PCVM for each CID category at baseline and end of the study period was compared with that of the general population using ANOVA type III. Trends of PCVM for people with CID were compared to the general population using ordinary least squares regression with polynomial terms for time. To test if there were differences in rate of change in PCVM over time between CIDs, we checked if adding interaction terms between time and CID group improved model fit. We also tested for any break points in linear trajectories of PCVM per CID group using join point regression, with the ultimate goal of highlighting CID-specific periods of changing proportionate mortality (as well as potential CID-specific changes in disease natural and on-treatment history that may have informed these changes). For secondary analyses, we repeated the above analyses after stratifying by sex (male vs. female) and reported race (Black vs. White); additional stratification by non-binary gender variables or other race or ethnicity categories was not feasible due to incomplete or censored data for CID-specific comparisons.
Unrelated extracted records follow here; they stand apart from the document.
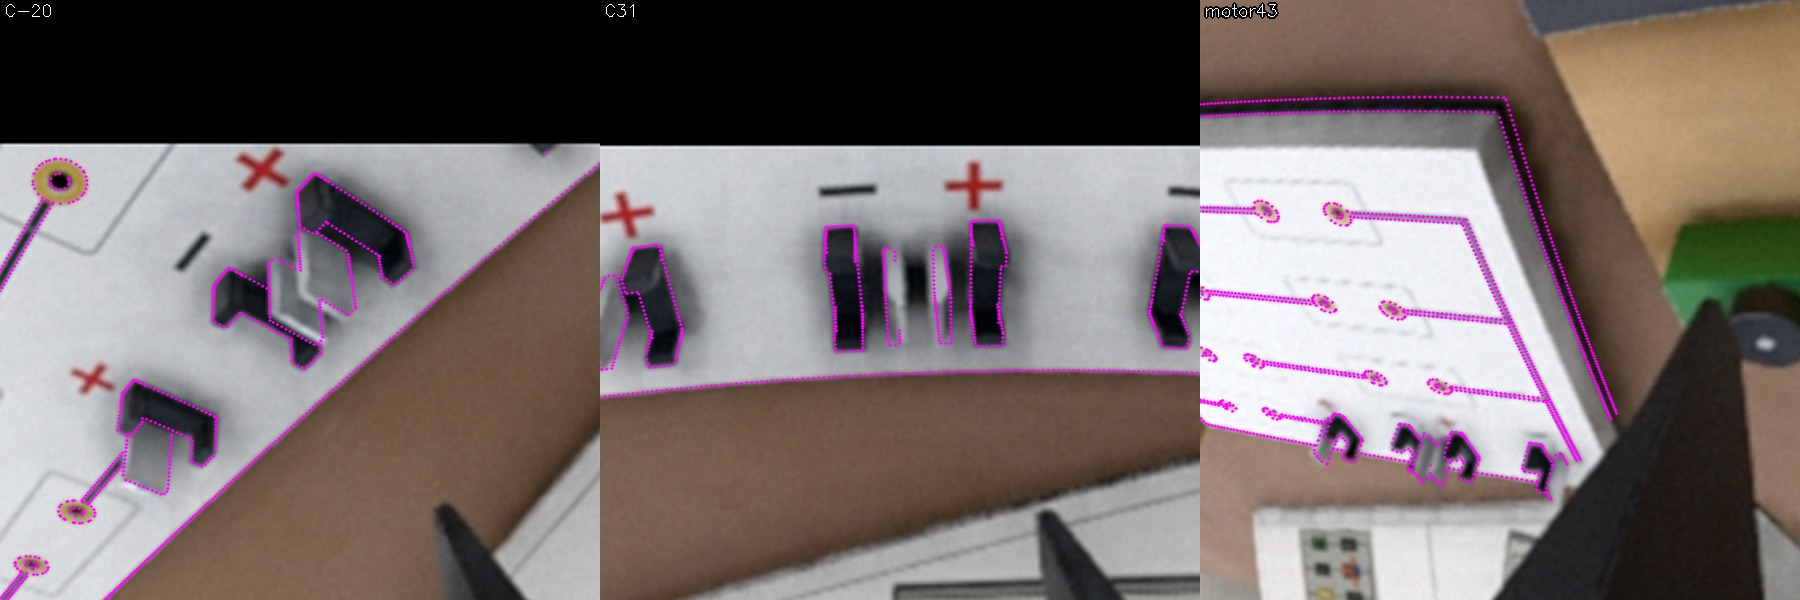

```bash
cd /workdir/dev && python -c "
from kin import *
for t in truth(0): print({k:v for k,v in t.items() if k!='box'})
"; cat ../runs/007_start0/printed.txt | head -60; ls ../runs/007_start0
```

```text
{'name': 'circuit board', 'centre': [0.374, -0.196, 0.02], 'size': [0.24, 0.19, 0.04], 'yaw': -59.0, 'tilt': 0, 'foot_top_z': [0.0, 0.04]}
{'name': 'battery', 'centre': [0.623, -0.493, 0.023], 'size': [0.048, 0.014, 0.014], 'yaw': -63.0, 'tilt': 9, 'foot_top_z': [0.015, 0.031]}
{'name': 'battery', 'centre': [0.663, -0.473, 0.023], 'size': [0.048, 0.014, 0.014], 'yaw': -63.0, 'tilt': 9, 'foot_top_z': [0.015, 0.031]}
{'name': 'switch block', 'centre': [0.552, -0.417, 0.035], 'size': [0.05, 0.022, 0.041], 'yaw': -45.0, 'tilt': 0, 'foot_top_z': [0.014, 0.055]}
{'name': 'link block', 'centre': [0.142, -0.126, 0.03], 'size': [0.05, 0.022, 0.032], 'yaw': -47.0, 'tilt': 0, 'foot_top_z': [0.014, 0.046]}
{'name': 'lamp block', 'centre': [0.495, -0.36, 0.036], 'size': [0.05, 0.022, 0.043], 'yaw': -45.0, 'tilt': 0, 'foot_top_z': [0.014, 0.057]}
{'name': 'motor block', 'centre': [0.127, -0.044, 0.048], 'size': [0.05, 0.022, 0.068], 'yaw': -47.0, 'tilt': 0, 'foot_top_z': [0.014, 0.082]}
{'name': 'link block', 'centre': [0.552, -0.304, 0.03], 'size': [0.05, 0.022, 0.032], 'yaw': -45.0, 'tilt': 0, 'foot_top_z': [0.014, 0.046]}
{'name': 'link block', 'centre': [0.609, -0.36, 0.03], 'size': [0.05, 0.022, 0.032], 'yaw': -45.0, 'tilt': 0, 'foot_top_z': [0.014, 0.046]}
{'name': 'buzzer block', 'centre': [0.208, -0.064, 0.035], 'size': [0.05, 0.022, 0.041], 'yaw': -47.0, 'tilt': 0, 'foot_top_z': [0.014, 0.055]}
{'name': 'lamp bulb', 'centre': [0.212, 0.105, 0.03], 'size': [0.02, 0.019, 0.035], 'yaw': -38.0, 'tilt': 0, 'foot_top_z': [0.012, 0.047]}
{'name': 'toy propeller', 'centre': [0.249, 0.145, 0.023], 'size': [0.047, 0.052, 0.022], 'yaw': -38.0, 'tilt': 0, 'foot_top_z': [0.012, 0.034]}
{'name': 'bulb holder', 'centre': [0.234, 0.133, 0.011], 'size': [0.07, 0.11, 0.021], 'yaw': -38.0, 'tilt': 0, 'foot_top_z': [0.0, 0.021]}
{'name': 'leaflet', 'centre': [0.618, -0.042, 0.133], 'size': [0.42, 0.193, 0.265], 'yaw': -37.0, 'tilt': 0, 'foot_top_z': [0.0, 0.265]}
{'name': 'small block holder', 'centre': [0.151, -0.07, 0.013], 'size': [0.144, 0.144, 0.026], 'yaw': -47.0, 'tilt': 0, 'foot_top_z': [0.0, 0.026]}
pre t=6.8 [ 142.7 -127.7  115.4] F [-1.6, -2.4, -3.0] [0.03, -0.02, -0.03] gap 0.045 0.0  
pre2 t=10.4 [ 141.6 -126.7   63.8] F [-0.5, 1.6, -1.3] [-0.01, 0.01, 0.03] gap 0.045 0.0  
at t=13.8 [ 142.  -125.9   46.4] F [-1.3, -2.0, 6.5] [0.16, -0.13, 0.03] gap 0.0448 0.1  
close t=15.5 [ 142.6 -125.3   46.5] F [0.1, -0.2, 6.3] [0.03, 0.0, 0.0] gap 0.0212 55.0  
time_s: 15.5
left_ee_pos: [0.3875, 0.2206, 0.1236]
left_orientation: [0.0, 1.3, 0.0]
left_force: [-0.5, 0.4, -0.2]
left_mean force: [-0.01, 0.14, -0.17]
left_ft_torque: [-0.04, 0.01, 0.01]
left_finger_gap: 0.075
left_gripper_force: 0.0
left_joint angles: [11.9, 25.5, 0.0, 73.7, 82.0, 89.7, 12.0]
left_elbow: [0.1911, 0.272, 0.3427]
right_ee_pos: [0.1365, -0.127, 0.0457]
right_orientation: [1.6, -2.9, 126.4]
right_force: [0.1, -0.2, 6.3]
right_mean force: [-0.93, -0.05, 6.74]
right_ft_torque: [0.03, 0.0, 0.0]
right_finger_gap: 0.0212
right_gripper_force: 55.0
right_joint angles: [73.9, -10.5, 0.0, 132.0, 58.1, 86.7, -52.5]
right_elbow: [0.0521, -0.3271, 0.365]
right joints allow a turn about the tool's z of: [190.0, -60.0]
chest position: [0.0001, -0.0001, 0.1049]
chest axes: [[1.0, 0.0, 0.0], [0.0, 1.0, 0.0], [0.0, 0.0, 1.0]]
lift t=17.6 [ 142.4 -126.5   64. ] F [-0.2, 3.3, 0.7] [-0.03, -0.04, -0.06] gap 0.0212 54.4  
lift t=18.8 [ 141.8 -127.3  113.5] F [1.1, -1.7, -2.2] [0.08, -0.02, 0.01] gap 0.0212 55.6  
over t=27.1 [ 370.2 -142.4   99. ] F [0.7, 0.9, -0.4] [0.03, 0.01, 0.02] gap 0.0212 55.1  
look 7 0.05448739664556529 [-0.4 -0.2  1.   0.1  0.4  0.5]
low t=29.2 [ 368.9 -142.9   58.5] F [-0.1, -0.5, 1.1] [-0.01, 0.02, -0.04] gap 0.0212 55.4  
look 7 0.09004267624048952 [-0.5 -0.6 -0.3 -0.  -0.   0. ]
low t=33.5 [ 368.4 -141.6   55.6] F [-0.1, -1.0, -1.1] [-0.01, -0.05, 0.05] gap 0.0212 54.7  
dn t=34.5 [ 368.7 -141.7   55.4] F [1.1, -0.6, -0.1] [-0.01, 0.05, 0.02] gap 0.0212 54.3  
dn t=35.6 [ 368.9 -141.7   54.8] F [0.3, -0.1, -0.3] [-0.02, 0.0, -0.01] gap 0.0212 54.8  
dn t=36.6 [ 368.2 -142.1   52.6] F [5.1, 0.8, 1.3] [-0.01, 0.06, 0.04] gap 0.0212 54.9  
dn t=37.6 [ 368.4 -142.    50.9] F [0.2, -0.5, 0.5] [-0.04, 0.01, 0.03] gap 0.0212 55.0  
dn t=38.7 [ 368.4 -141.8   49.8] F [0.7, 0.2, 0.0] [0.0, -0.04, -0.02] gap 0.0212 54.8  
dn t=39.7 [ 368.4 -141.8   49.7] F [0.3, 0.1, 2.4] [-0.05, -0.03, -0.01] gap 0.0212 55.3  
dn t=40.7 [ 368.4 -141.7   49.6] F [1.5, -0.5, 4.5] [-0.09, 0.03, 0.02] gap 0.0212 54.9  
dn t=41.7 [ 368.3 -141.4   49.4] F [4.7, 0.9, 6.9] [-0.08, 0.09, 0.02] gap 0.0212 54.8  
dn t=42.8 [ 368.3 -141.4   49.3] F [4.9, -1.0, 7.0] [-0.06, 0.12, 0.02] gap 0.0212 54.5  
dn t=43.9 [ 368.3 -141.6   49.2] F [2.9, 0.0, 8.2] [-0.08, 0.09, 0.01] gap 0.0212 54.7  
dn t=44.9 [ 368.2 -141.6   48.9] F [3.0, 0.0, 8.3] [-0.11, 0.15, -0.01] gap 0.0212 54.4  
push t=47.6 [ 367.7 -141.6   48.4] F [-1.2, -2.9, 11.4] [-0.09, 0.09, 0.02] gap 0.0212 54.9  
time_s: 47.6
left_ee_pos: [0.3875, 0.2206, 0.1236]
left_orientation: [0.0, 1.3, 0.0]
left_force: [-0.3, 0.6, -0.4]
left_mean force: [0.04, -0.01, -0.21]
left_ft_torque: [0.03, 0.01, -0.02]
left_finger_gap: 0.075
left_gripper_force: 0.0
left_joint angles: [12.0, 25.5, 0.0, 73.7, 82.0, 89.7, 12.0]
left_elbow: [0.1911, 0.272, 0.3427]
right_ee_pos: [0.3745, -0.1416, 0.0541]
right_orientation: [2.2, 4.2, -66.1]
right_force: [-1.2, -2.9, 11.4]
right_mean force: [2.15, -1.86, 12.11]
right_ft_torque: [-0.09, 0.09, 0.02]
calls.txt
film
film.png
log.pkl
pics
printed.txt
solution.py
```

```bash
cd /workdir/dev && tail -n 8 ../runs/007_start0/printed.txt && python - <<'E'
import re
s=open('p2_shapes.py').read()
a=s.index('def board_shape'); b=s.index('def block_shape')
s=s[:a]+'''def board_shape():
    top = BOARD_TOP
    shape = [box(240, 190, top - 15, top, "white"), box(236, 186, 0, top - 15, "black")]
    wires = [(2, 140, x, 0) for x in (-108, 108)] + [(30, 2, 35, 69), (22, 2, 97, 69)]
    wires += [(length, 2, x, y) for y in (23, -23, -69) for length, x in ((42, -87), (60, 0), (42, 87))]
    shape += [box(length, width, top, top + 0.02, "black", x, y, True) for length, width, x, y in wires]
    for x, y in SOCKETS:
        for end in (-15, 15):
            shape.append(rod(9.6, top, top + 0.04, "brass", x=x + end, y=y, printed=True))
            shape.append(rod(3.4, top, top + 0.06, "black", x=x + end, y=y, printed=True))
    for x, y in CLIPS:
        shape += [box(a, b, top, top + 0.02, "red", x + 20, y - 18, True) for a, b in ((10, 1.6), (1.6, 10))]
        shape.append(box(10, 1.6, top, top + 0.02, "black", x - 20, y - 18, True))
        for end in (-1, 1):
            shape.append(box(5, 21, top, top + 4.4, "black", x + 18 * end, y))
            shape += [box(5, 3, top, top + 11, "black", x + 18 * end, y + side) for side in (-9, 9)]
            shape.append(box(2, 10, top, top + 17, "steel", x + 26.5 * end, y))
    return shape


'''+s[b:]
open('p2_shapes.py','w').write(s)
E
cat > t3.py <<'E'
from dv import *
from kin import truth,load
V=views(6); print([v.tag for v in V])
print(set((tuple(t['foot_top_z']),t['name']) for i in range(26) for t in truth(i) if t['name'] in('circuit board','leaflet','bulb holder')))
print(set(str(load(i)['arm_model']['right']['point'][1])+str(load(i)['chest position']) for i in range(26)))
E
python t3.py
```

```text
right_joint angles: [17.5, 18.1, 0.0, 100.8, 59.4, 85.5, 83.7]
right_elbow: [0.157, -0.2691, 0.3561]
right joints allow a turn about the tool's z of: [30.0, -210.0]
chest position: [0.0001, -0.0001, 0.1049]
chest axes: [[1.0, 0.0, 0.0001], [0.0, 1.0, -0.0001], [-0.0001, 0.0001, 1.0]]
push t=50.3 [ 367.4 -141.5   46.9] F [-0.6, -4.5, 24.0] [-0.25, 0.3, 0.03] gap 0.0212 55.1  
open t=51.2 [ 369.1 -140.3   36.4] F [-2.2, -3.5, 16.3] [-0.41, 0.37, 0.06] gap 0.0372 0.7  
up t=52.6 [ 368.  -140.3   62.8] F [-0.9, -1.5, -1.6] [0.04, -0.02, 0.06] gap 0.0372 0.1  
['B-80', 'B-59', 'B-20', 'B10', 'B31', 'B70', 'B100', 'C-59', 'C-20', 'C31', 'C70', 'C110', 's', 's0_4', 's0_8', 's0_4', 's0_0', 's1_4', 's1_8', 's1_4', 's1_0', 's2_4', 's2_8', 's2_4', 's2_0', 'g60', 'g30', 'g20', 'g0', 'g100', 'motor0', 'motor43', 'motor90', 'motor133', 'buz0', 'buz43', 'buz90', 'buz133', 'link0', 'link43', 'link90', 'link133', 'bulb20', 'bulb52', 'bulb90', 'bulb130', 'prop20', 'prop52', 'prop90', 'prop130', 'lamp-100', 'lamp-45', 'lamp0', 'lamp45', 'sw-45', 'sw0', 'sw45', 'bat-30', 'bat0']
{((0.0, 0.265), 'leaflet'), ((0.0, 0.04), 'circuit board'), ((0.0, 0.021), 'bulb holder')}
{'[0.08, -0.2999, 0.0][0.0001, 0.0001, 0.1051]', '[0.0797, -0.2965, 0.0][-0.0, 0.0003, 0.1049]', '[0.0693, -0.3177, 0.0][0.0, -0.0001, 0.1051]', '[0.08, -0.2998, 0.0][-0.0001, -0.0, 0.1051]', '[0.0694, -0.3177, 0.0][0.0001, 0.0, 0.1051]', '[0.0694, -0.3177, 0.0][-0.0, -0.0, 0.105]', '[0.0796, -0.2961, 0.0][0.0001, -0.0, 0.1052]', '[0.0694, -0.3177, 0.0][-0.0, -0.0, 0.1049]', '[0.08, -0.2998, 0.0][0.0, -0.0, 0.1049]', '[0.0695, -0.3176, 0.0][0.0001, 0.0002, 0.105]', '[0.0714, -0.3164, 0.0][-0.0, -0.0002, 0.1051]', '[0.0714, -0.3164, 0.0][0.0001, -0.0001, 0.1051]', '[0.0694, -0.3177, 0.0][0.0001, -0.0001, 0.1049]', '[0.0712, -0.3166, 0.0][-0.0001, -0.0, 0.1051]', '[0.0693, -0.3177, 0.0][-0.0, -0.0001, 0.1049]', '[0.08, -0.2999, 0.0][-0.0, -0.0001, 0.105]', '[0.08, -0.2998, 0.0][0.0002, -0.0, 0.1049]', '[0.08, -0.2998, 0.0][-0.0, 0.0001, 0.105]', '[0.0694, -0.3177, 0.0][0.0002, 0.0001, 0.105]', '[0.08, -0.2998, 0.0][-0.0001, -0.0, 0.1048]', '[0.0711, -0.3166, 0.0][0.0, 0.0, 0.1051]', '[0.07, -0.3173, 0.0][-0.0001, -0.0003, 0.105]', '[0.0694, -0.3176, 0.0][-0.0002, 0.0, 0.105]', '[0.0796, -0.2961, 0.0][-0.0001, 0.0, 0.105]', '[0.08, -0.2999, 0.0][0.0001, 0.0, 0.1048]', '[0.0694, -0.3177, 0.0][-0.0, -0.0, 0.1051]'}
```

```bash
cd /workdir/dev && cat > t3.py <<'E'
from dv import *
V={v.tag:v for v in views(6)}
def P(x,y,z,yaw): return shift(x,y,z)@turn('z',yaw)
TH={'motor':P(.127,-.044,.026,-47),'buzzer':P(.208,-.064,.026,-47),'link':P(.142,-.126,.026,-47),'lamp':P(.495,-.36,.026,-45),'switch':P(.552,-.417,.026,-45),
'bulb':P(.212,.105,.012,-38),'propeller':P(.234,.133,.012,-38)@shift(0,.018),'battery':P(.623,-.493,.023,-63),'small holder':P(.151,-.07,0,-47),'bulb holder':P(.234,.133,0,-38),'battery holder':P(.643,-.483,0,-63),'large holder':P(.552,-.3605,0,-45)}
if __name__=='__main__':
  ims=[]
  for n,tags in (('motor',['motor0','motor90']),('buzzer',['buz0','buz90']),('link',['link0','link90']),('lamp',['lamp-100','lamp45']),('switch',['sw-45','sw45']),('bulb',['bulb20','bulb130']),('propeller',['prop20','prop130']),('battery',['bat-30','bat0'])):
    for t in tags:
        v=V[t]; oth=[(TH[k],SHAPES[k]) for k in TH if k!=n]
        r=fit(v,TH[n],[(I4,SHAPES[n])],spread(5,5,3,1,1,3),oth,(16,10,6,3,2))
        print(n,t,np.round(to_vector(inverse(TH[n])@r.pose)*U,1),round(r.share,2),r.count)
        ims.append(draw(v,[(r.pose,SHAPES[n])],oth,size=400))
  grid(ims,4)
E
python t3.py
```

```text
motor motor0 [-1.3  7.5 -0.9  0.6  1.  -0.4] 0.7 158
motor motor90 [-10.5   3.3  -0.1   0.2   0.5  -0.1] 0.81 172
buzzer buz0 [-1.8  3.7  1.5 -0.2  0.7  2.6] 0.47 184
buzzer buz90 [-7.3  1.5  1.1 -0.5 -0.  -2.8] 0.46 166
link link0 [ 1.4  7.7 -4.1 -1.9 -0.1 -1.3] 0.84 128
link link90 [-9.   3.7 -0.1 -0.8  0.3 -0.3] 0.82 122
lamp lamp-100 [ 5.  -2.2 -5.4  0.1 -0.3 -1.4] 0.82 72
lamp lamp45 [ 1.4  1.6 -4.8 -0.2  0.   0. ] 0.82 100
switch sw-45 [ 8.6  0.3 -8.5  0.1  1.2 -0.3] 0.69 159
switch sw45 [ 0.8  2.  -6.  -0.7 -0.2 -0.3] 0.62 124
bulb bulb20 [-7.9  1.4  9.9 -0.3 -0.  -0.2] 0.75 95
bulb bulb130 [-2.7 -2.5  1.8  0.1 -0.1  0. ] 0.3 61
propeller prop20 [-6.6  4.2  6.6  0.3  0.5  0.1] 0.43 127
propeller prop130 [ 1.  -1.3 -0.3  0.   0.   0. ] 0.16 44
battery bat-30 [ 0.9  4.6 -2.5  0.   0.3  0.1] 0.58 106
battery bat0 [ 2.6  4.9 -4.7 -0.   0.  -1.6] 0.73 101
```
We also assessed changes in the subtypes of CVD death within each CID group over time using graphical methods. Categories were hypertensive diseases (I10–I15), ischemic heart disease (I20–I25), pulmonary heart disease (I26–I28), cardiomyopathy and heart failure (I42 and I50), cerebrovascular disease (I60–I69), and other cardiovascular death (all I00–I99 diagnoses other than I10–I15, I20–I28, I42, I50, and I60–69). We then compared average age-adjusted death rates due to a CVD subtype among individuals with any of the six CIDs in the first five years (1999–2003) to the average in the last 5 years (2014–2018). We chose to compare the first 5 and last 5 years combined as we were unable to calculate stable yearly estimates of CVD subtype-specific mortality for each CID due to limited power.

All analyses were conducted in R 4.0.3 with figures generated using the ggplot2 package34,35. Joinpoint regression was done using the segmented package36. Model fitting to identify the parsimonious model was guided by likelihood ratio tests and Akaike Information Criteria, with lower numbers indicating better model parsimony.

Human research statement

All methods were carried out in accordance with relevant local, state, national, and institutional guidelines and regulations for human research.